There is a tradition of invention in Animation. Its timeline is littered with devices from Shadow Puppets and Zoetropes to Holography and Virtual Reality, Jeffrey Shaw and Jordan Belson are two artists I admire. They both created animations through bespoke technologies in their respective early digital and analogue eras. In this work I wanted to create experiences that referenced the siddhis, to construct digital-supernatural experiences through patching together my own devices,
Telepathy (2015) uses a portable 16 sensor EEG headset to capture neural emotions of a subject observing cultural objects. The signal is processed and classified and then used to drive an animation. It provides a limited form of objective transparency to a subjective experience. Hallucination (2009), A Ganzfeld was generated through pulsed light and pink noise to generate internal animations through sensory deprivation. This work was exhibited at the Glastonbury festival. Some of the audience were already hallucinating on the way in. The Wait (2010) plays with time. It takes cues from Steve Reid's, microphone piece. Here two clocks slide in and out of synch. The work was created through a residency with refugees and asylum seekers. The intention was to translate thier felt experiences of waiting, feeling outside of time, and time distortion in to a phenomenological experience.

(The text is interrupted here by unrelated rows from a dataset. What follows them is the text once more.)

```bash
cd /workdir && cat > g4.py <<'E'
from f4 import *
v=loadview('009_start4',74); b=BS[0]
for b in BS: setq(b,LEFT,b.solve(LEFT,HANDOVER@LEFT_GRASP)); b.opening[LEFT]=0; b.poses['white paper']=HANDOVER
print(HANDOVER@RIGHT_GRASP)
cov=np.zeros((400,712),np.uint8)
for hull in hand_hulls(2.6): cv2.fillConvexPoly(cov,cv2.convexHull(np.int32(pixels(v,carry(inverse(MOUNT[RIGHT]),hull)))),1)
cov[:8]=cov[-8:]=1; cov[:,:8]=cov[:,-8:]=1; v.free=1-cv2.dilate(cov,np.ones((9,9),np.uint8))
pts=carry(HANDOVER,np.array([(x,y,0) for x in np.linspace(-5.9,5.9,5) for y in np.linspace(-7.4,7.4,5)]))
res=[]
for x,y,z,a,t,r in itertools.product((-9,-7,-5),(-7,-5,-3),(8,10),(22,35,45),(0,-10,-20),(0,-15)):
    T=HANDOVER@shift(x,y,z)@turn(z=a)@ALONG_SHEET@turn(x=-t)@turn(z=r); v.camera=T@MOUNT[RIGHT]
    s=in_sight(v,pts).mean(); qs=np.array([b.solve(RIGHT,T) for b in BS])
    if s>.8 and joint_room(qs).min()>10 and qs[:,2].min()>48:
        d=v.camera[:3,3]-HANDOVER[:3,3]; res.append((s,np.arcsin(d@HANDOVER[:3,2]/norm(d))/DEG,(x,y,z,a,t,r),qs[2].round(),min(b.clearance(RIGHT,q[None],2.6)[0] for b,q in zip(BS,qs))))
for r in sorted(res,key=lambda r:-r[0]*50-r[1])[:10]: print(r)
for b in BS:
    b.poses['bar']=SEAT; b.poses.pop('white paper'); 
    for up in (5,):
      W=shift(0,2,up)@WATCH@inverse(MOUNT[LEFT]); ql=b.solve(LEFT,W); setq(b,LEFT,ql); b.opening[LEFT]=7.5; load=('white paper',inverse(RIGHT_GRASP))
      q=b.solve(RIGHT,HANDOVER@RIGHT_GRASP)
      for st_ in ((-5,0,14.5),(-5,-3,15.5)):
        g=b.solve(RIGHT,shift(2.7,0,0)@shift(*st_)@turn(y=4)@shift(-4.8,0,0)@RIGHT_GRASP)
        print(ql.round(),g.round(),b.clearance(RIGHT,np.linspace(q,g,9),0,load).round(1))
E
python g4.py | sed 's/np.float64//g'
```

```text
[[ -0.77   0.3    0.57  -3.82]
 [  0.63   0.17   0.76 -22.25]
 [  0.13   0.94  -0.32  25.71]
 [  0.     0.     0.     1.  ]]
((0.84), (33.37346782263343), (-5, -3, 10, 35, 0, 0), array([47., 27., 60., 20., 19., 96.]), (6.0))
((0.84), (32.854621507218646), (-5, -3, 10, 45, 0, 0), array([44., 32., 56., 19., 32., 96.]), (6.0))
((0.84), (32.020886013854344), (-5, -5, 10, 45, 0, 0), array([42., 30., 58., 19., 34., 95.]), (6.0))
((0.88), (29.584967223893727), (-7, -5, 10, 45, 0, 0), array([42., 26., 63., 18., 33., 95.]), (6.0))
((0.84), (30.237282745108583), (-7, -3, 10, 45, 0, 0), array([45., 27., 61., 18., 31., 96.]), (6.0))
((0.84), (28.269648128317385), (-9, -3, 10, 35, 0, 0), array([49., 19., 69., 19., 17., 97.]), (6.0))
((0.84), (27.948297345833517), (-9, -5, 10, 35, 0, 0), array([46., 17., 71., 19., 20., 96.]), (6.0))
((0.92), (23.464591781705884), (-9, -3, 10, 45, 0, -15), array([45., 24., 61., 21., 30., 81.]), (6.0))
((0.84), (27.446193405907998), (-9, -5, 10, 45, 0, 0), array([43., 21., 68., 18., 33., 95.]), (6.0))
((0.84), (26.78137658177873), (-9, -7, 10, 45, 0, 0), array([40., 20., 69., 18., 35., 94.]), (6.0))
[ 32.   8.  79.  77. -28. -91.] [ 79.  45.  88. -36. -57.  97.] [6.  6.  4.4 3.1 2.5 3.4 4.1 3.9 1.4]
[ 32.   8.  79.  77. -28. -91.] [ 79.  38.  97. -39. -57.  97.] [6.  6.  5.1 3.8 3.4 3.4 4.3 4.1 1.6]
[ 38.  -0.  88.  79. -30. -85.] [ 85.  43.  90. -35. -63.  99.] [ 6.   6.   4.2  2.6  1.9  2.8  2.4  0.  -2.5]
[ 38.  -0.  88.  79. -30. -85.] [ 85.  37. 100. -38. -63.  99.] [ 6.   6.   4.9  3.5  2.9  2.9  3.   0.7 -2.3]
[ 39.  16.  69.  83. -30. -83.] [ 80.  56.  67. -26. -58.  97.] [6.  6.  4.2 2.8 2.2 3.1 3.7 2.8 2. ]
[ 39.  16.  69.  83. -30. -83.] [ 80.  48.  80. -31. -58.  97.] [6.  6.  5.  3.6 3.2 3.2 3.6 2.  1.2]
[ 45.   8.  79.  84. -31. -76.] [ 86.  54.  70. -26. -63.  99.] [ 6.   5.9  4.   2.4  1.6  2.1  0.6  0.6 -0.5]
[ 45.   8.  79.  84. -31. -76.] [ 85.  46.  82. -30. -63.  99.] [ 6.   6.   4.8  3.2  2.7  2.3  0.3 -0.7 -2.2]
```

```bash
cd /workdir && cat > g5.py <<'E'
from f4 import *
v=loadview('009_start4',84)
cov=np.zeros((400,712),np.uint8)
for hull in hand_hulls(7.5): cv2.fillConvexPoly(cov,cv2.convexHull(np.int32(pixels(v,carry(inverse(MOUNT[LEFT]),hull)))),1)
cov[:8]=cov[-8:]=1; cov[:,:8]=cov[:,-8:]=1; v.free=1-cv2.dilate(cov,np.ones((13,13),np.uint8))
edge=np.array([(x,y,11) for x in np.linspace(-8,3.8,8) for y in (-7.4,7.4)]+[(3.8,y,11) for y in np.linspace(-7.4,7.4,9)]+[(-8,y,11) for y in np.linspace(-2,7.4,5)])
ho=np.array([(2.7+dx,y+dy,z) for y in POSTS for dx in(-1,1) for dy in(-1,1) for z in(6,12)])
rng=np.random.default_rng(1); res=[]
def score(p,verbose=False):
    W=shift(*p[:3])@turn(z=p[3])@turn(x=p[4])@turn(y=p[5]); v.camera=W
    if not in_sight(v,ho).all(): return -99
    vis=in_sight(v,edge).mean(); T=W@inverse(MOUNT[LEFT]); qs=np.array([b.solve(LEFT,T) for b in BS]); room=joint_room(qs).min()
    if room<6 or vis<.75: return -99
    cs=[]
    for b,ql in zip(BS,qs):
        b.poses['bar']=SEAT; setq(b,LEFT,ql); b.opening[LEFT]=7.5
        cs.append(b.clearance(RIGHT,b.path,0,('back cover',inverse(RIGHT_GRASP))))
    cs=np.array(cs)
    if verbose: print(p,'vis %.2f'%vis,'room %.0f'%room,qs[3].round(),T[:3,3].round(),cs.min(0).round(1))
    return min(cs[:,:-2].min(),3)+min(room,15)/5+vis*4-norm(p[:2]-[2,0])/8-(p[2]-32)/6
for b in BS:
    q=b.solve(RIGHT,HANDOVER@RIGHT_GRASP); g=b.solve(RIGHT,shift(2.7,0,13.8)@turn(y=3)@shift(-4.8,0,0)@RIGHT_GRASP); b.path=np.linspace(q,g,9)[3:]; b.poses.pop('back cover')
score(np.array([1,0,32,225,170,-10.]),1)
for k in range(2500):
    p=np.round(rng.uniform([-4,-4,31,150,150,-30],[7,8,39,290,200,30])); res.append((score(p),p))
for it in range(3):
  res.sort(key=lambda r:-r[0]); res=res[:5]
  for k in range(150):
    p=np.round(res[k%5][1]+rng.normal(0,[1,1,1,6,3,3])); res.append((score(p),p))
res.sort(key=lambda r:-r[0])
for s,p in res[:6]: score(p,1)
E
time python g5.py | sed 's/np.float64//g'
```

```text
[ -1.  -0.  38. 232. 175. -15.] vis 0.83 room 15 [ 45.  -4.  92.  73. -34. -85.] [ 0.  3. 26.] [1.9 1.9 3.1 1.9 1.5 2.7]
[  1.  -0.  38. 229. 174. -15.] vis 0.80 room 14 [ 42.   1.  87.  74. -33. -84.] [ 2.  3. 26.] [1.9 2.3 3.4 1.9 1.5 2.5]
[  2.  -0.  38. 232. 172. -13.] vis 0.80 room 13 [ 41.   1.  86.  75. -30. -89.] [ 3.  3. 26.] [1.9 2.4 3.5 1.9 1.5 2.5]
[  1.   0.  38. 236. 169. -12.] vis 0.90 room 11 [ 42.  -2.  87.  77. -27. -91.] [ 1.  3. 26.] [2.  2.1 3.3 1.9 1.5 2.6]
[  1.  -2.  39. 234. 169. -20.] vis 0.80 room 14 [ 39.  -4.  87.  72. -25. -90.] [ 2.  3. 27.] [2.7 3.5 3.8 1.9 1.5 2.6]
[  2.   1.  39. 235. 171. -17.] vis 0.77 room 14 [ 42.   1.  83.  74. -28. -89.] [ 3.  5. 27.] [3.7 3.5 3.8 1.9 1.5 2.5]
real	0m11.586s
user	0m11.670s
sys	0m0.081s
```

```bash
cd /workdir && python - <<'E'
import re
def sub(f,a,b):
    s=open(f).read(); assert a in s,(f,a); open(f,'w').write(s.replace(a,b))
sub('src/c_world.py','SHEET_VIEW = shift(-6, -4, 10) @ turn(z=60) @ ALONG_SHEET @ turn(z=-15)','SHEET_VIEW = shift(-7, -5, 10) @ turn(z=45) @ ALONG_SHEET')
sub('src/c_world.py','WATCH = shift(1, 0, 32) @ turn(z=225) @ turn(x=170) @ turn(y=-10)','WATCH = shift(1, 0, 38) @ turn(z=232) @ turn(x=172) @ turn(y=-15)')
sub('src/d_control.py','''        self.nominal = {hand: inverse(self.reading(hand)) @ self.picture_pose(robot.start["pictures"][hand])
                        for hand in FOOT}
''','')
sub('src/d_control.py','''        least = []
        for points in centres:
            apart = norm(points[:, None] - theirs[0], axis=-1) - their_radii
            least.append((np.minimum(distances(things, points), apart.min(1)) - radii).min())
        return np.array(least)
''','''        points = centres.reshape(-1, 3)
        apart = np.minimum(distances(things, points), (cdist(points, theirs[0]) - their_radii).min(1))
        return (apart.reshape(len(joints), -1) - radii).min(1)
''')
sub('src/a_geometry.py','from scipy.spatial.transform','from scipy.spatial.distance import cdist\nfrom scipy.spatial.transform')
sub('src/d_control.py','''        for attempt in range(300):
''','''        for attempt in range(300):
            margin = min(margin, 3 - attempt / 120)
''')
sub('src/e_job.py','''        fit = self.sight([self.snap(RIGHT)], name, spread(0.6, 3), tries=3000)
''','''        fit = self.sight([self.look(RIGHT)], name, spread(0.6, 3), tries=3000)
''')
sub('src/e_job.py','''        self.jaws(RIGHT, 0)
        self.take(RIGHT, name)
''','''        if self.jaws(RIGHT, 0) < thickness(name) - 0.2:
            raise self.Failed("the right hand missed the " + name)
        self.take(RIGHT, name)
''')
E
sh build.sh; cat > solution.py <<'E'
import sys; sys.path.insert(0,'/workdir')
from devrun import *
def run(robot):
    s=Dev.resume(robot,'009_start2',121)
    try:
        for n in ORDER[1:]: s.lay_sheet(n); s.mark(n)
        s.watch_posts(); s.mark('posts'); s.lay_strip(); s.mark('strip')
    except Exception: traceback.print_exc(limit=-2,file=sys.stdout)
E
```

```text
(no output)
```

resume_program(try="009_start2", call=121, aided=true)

Infra thin (2007) is one of my favourite works. Digital objects are teleported between the two screens. Their location can be detected via sound floors when they are not visible. The 1990s are synonymous with sound systems and speaker stacks. The pleasurable sensation of deep base passing through the body inspired this work. Infra-thin is a work which explored collapsing on and off-screen space into a unified whole. Quadrophonic (2009) explored environmental displacement and transportation. A crackling crop fire burns through the Punjabi night. The audio recordings were processed and played back through a mini diy quadrophonic sound system. A wood stove provided the aroma and the heat. Collective Consciousness (2004) resonated a 100 ft long elevated wooden terrace at 6.5 Hz to lead all present towards a community theta brain state through sympathetic resonance. Hospitalised (2000) was the first Art Piece I made using Animation, and the first work in this collection, prior, this idea used physical public spaces. Originally it was a 6 x monitor, 2 x stereo field work. The work presented the perceptual integration of two spaces through reliance and continuity. It was exhibited on the Global Multimedia Interface Screen, in Leicester Square for 6 months, which at the time was the largest outdoor screen in europe. This work was the precursor to the Infra-thin system.
I planned collections around each work. They were constructed with the methodologies of Saanth's & Niners in mind. They will not tell you the answer, but intentionaly set out the conditions for you to gain a deeper understanding through an experience, a realisation is more power than words. Thus, a consideration in this work was– transporting an audience out of the everyday through a play on perception. In that moment of extraction there is the potential to glimpse and experience extended spaces.
Wall Work
I have always used the streets as a form of sketchbooking to work through ideas and guage contexts This is slowly becoming replaced by using social/web spacea to place and test images to gain a similar quick public objectivity.